With Angelika due to pod around the end of November, I am gearing up to become a father for the first time. It's a very stressful time for me... not that my nearest and dearest notice.

My kunjata - who has taken root in our house - only has eyes for her precious pregnant daughter's welfare - and even my mother is pretty hyper about the event.

Although I am - so far - the only one who knows that the child will be a girl, ma keeps insisting that it will be a boy. So much so that she is out-knitting Madame Defarge when it comes to knocking-up blue outfits for the child. I am saying nothing, but I hope she won't be too disappointed. Maybe she can dye them all pink or something.

Monday

With parliament back in session after the summer break, I am called upon to make a statement to the house on a matter of extreme national importance. Afterwards, I sit down to less than generous acclaim. Strange that - I would certainly have thought that the current acute shortage of toilet paper in the members' WC was indeed a matter of extreme national importance.

Tuesday

Rumours of a cabinet reshuffle are gaining momentum, fuelled by a casual remark by the PM to me.
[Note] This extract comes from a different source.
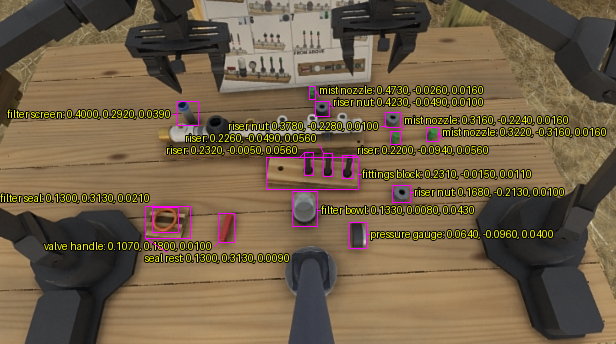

He asks me what I know about Morals (Malta Organisation for Restaurants And Licensed Snack-bars)... and isn't my uncle the president of it... or something? I enthuse that, yes, he is. To which PM replies: "Then please tell him to get off my back! If VAT in restaurants is to be reduced at all, it will be done when I am ready - and not before".

Wednesday

Emboldened by a long, and rather liquid, lunch, I storm into the perm sec's office and request - no, demand - that he find me a more spacious office than the broom cupboard I have occupied since my appointment as Parliamentary Secretary for Fooling Some of the People Some of the Time at the Ministry for Obfuscation.

The PS sighs and says: "Onorevoli, nothing would please me more. But as you know space is limited in this building. What would you have me do, swap offices with you?" Yes, actually. See how you like living in a condemned rabbit hutch. Mind, nothing will happen, but at least I feel better. Must have been a rather good bottle of wine.

Thursday

Everywhere I turn in my house I seem to bump into my kunjata. She is omnipresent, at least until after the baby is born. Tonight she tells me: "Isn't it time you put the boy down for Ampleforth?" Boy? Ampleforth!? At eight-and-a-half thousand sterling a term: I - don't - think - so! Unless she's offering to pay. And anyway - although she doesn't know it - it will be a girl.

It's taken a while, but after that interlude, I'm coming round to the idea of rather liking the fact that I'm fathering a daughter and not a son.

Friday

Now here's a tricky one:

My village premier league football team asks me to be their new president. A very prestigious post for an ambitious politician like myself.

But... they have recently been embroiled in a corruption scandal over possible match fixing. Obviously, I can't allow myself to get tainted with scandal; so I decline... for the present. Now I wonder - does this mean I must hand back my winnings from last season's flutter on them to lose?

Saturday

The secretary of my local każin is retiring after 30 years of electoral triumphs and sweeping up the broken glass during the Mintoff years. He is now very old, but has kept his post because nobody else wanted it, until now.

So I usher him into retirement with a speech praising his work, then present him with the gift of a photo of myself. In reply, the poor old boy looks at the picture - then at me - before enquiring: "And who the hell are you?" Like I say, he is way past his sell-by date.